Выбрать главу

— Я не лишен прав состояния. Прошу вести себя подобающим образом, — предупредил Александр Михайлович.

— Вежливости требуете? Хорошо, — с угрозой в голосе сказал подполковник. — Все про вас, все знаем! Доказано ваше участие в уфимской экспроприации.

Александр Михайлович никогда не был в Уфе, никого не знает в этом городе, но радость сдержал, только сказал язвительно:

— С одинаковым успехом можете обвинить меня в том, что я из своей квартиры на Забалканском не только участвовал в противоправительственном деянии в Уфе, но и прорыл подземные ходы в брильянтовую кладовую Зимнего дворца и в подвалы казначейства.

У следователя не было обличительных материалов. Заключенный не из пугливых, «на бога» признания не выбьешь.
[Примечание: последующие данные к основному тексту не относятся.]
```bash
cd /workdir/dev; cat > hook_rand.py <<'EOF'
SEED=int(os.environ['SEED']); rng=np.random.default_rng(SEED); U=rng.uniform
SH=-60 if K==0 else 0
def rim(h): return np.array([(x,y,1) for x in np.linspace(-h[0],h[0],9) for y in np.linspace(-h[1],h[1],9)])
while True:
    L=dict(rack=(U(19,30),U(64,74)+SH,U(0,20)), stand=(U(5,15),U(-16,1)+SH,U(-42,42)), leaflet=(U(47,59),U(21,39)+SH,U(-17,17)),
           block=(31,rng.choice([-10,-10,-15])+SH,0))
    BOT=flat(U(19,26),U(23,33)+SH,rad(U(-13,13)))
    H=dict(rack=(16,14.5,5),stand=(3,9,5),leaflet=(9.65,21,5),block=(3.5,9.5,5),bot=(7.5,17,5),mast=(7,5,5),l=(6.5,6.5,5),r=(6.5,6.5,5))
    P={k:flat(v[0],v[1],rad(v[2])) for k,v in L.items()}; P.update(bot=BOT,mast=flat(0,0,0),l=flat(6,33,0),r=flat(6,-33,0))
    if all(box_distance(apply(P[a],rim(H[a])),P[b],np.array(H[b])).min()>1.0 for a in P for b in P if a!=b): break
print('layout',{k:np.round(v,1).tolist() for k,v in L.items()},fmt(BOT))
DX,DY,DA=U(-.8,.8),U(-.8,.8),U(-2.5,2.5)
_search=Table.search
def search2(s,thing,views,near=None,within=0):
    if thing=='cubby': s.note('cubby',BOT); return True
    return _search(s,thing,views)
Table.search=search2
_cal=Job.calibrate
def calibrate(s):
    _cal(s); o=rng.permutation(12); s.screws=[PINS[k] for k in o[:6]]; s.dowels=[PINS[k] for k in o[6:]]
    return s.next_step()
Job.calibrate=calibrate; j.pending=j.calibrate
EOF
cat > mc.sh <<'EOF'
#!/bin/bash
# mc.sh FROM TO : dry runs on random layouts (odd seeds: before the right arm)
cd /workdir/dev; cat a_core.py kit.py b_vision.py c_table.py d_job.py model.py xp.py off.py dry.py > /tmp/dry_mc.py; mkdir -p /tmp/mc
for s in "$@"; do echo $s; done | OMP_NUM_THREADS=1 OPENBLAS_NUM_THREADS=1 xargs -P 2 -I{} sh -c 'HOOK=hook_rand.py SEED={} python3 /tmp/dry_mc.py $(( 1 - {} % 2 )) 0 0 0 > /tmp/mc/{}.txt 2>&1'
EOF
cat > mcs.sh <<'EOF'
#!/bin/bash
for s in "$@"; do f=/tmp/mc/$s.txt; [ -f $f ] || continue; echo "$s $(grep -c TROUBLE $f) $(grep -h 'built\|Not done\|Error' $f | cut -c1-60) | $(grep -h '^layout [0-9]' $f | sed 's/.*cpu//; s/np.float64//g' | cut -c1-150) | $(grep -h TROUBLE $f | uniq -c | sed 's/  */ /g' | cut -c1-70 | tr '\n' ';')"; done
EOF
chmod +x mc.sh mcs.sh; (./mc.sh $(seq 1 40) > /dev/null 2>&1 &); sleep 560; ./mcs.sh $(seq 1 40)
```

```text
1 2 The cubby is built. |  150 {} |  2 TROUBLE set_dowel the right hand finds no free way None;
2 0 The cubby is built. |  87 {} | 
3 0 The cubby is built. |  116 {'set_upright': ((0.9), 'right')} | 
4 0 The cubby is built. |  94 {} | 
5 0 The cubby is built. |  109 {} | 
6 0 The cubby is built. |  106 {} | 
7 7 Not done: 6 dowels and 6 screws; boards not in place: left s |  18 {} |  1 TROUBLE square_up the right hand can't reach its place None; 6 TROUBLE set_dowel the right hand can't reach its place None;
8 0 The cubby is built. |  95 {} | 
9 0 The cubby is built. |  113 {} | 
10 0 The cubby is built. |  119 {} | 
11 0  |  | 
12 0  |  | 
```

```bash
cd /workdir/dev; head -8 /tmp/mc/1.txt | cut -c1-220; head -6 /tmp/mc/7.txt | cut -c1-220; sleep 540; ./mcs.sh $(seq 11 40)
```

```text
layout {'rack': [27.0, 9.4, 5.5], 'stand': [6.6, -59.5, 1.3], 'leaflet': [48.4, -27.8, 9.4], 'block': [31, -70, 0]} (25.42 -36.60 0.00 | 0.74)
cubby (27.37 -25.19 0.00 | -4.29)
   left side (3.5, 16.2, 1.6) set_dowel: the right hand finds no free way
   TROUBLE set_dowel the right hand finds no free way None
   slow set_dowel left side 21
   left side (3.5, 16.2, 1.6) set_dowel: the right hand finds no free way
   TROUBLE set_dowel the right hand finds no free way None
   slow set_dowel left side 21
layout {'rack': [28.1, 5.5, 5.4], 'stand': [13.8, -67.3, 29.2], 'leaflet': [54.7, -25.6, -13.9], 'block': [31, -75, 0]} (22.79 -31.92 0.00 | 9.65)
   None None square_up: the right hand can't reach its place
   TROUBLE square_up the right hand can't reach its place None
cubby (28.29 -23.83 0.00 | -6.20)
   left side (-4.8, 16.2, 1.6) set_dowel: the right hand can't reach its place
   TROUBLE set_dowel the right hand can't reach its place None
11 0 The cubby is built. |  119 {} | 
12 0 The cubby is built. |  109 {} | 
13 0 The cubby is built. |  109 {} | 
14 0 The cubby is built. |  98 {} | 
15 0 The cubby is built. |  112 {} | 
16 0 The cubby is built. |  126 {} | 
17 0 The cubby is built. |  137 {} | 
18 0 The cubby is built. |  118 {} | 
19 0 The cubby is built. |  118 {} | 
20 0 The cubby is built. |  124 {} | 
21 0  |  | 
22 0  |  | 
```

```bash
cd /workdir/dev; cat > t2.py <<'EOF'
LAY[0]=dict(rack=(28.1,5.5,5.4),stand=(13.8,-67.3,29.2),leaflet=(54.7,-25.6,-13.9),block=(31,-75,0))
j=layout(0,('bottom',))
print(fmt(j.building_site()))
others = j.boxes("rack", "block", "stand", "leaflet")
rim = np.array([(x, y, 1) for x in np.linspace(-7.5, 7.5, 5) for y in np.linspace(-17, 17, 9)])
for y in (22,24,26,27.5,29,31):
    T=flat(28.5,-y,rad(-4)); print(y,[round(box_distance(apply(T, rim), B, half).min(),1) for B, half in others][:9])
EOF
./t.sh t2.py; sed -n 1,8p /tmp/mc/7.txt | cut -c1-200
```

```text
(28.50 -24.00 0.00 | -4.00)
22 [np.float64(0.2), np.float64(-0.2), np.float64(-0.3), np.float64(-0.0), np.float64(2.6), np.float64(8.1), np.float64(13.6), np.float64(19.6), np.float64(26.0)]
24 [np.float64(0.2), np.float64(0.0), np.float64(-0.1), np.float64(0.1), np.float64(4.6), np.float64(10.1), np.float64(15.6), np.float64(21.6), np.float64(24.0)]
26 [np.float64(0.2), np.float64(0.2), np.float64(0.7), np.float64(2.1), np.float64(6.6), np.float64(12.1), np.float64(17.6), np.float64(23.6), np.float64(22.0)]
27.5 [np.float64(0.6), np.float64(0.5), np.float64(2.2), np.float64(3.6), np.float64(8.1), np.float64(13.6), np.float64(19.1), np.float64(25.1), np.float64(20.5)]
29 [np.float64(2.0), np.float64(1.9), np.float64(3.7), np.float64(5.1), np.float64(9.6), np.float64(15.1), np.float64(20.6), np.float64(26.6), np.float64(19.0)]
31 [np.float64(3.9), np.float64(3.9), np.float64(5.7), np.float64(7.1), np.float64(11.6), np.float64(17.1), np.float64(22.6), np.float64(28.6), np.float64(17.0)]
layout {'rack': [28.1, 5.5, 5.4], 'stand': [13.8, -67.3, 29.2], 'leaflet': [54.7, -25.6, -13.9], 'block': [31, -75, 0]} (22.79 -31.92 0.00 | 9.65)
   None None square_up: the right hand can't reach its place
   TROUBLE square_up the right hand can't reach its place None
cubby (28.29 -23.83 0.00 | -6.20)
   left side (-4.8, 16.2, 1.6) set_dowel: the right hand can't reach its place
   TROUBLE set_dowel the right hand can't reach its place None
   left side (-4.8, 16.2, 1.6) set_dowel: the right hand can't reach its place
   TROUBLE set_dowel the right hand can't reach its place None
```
Пригрозив доказать причастность Игнатьева к неудавшейся экспроприации, он вызвал конвойного.

Неделю Александра Михайловича не вызывали на допрос. Следователи всерьез запутались. Видимо, запрашивали дополнительные материалы из Уфы.

33

Настроение день ото дня у Александра Михайловича портилось. Полиция арестовала его, не имея веских улик, теперь срочно «стряпает дело» — в крепость посадить или на каторгу отправить.

Всю ночь он проворочался на койке. Кажется, только сомкнул глаза, как разбудили. Сначала он не понял, почему стучат не в дверь, а в окошко. Поднял голову, улыбнулся — на перекладине решетки сидел нахохлившийся воробей.

— Завтракать прилетел, — обрадовался Александр Михайлович. — Крупы нет, а хлебом угощу.

Привстав на носки, он забросил на подоконник горсть крошек. Воробей весело клевал. Заскрипел ключ в дверях, Александр Михайлович и головой не повел, хотя чувствовал, что в камере находится надзиратель.

— Заключенный, — зычно окликнул он, — почему нарушаете инструкцию?

Ничего предосудительного Александр Михайлович не сделал, потому он недоуменно посмотрел на тюремщика, спросил:

— Покормить воробышка…

— Всякую птицу кормить запрещено категорически и к окошку приближаться тоже, — охотно перечислял строгие параграфы тюремной инструкции надзиратель.

— Умный человек составлял инструкцию, — сказал кротко Александр Михайлович.

— Лишаю на день права чтения книг, — буркнул надзиратель.

— Многовато за кормление воробышка.

— Наказание дано за оскорбление чиновника департамента.

— Когда? — Александр Михайлович сделал вид, что искренне удивлен. — Наоборот, слышали, я его назвал умным!

— А про себя что в башке держали? Дурак чиновник! — выкрикнул надзиратель.

Мышление тюремщика забавляло Александра Михайловича, но тот быстро прекратил дискуссию, вышел из камеры и захлопнул дверь.

За ослушание лишат чтения! Александр Михайлович и на эту жертву решился, накрошил хлеба, но с крыши тюрьмы сбросили ржавый лист, воробей испугался и улетел.

Допрашивали Игнатьева перекрестно двое: знакомый уже жандармский подполковник и штатский.

— Можете охарактеризовать нам Александра Федоровича Васильева? — спросил подполковник.

— Не могу.

— Не желаете помочь следствию, — вставил штатский. — Учтем.

— На то царь содержит агентов, следователей и городовых, — сказал Александр Михайлович. — Среди моих знакомых нет ни одного Васильева.

Полистав записную книжку, штатский поправился:

— Александра Васильевича Федорова.

— Василия Александровича Крылова, — перебил штатского подполковник.

Следователи сами точно не знали фамилии человека, видимо, политического, которого разыскивали по уфимскому делу. Александр Михайлович не упустил случая загнать их в угол.

— Фантазировать не умею, — заговорил он серьезно, — а то бы оказал услугу правосудию, придумал бы не то Васильева, не то Федорова, не то Александрова.

Сбитые с толку, запутавшиеся, следователи прервали допрос.

Версия об участии Игнатьева в уфимском деле проваливается, но после первых двух допросов и длительного перерыва Александр Михайлович и сам не верил в свое скорое освобождение. Предчувствие его не обмануло. Утром его свезли в закрытой тюремной карете в жандармское управление, там фотографировали в пальто, в костюме, в профиль и фас. Затем сняли отпечатки пальцев. Вернувшись в камеру, он обнаружил, что дневник просматривали, с удовольствием подметил еще одну оплошность следователей.